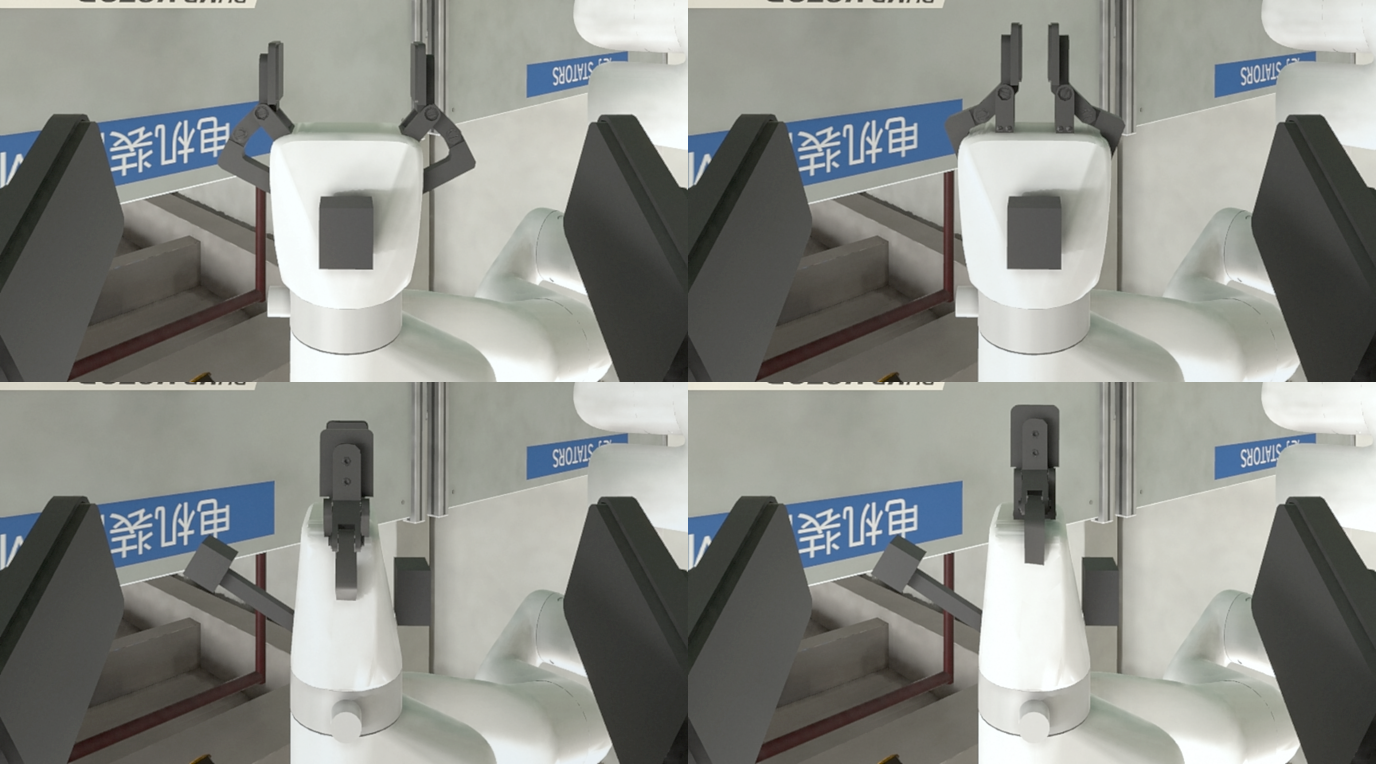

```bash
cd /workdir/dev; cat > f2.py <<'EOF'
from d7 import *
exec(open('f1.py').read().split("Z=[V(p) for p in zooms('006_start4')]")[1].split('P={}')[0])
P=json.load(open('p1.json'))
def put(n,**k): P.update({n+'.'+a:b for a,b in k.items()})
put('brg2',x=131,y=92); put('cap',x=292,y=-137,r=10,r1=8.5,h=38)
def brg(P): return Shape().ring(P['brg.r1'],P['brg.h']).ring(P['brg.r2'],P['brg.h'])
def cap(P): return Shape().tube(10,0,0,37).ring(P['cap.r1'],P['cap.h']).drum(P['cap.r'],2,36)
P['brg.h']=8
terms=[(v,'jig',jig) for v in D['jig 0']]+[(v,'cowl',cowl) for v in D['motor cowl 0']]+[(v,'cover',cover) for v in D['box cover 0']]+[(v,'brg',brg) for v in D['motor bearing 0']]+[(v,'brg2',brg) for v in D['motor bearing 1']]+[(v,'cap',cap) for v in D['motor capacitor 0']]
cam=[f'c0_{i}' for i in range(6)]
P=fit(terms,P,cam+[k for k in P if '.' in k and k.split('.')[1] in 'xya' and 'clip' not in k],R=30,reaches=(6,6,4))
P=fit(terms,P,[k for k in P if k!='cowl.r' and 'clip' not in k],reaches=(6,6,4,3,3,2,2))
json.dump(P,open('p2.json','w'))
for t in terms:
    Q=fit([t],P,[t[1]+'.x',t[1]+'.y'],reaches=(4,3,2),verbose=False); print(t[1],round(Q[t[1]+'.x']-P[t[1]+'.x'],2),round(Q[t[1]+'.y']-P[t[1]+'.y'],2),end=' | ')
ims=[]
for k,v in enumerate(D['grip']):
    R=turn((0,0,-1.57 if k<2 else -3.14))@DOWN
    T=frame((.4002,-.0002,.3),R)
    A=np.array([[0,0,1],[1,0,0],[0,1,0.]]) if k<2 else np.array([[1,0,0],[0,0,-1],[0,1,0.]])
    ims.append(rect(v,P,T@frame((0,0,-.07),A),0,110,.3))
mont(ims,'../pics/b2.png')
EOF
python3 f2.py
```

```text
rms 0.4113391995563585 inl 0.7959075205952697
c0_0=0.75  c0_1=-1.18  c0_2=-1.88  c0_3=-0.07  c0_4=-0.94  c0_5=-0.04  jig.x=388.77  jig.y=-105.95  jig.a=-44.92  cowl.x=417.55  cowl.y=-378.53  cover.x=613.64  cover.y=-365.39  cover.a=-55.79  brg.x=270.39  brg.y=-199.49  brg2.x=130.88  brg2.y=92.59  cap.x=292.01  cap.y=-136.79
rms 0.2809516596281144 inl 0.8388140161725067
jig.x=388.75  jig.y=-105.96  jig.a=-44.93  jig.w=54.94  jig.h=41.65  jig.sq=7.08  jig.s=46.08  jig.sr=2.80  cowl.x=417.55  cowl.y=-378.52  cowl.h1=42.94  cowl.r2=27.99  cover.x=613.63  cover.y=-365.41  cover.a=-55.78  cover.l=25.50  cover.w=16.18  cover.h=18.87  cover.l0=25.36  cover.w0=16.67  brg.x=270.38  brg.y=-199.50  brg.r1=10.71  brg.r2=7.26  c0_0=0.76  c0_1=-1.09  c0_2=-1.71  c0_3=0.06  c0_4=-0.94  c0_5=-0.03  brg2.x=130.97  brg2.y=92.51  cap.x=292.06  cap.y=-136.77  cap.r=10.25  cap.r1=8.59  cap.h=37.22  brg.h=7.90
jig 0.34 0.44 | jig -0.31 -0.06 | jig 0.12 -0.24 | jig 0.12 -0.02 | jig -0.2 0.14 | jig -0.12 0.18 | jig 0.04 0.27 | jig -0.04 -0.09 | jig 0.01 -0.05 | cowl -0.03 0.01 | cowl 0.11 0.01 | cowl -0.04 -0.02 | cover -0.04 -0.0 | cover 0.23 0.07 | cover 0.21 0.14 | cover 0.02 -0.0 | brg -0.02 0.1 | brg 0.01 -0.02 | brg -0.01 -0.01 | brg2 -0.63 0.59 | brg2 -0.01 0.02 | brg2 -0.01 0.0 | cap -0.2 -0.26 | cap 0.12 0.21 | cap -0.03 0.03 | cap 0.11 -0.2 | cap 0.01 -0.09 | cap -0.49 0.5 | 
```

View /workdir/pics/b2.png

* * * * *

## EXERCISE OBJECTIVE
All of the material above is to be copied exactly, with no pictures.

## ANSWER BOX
```bash
cd /workdir/dev; cat > f2.py <<'EOF'
from d7 import *
exec(open('f1.py').read().split("Z=[V(p) for p in zooms('006_start4')]")[1].split('P={}')[0])
P=json.load(open('p1.json'))
def put(n,**k): P.update({n+'.'+a:b for a,b in k.items()})
put('brg2',x=131,y=92); put('cap',x=292,y=-137,r=10,r1=8.5,h=38)
def brg(P): return Shape().ring(P['brg.r1'],P['brg.h']).ring(P['brg.r2'],P['brg.h'])
def cap(P): return Shape().tube(10,0,0,37).ring(P['cap.r1'],P['cap.h']).drum(P['cap.r'],2,36)
P['brg.h']=8
terms=[(v,'jig',jig) for v in D['jig 0']]+[(v,'cowl',cowl) for v in D['motor cowl 0']]+[(v,'cover',cover) for v in D['box cover 0']]+[(v,'brg',brg) for v in D['motor bearing 0']]+[(v,'brg2',brg) for v in D['motor bearing 1']]+[(v,'cap',cap) for v in D['motor capacitor 0']]
cam=[f'c0_{i}' for i in range(6)]
P=fit(terms,P,cam+[k for k in P if '.' in k and k.split('.')[1] in 'xya' and 'clip' not in k],R=30,reaches=(6,6,4))
P=fit(terms,P,[k for k in P if k!='cowl.r' and 'clip' not in k],reaches=(6,6,4,3,3,2,2))
json.dump(P,open('p2.json','w'))
for t in terms:
    Q=fit([t],P,[t[1]+'.x',t[1]+'.y'],reaches=(4,3,2),verbose=False); print(t[1],round(Q[t[1]+'.x']-P[t[1]+'.x'],2),round(Q[t[1]+'.y']-P[t[1]+'.y'],2),end=' | ')
ims=[]
for k,v in enumerate(D['grip']):
    R=turn((0,0,-1.57 if k<2 else -3.14))@DOWN
    T=frame((.4002,-.0002,.3),R)
    A=np.array([[0,0,1],[1,0,0],[0,1,0.]]) if k<2 else np.array([[1,0,0],[0,0,-1],[0,1,0.]])
    ims.append(rect(v,P,T@frame((0,0,-.07),A),0,110,.3))
mont(ims,'../pics/b2.png')
EOF
python3 f2.py
```

```text
rms 0.4113391995563585 inl 0.7959075205952697
c0_0=0.75  c0_1=-1.18  c0_2=-1.88  c0_3=-0.07  c0_4=-0.94  c0_5=-0.04  jig.x=388.77  jig.y=-105.95  jig.a=-44.92  cowl.x=417.55  cowl.y=-378.53  cover.x=613.64  cover.y=-365.39  cover.a=-55.79  brg.x=270.39  brg.y=-199.49  brg2.x=130.88  brg2.y=92.59  cap.x=292.01  cap.y=-136.79
rms 0.2809516596281144 inl 0.8388140161725067
jig.x=388.75  jig.y=-105.96  jig.a=-44.93  jig.w=54.94  jig.h=41.65  jig.sq=7.08  jig.s=46.08  jig.sr=2.80  cowl.x=417.55  cowl.y=-378.52  cowl.h1=42.94  cowl.r2=27.99  cover.x=613.63  cover.y=-365.41  cover.a=-55.78  cover.l=25.50  cover.w=16.18  cover.h=18.87  cover.l0=25.36  cover.w0=16.67  brg.x=270.38  brg.y=-199.50  brg.r1=10.71  brg.r2=7.26  c0_0=0.76  c0_1=-1.09  c0_2=-1.71  c0_3=0.06  c0_4=-0.94  c0_5=-0.03  brg2.x=130.97  brg2.y=92.51  cap.x=292.06  cap.y=-136.77  cap.r=10.25  cap.r1=8.59  cap.h=37.22  brg.h=7.90
jig 0.34 0.44 | jig -0.31 -0.06 | jig 0.12 -0.24 | jig 0.12 -0.02 | jig -0.2 0.14 | jig -0.12 0.18 | jig 0.04 0.27 | jig -0.04 -0.09 | jig 0.01 -0.05 | cowl -0.03 0.01 | cowl 0.11 0.01 | cowl -0.04 -0.02 | cover -0.04 -0.0 | cover 0.23 0.07 | cover 0.21 0.14 | cover 0.02 -0.0 | brg -0.02 0.1 | brg 0.01 -0.02 | brg -0.01 -0.01 | brg2 -0.63 0.59 | brg2 -0.01 0.02 | brg2 -0.01 0.0 | cap -0.2 -0.26 | cap 0.12 0.21 | cap -0.03 0.03 | cap 0.11 -0.2 | cap 0.01 -0.09 | cap -0.49 0.5 | 
```

View /workdir/pics/b2.png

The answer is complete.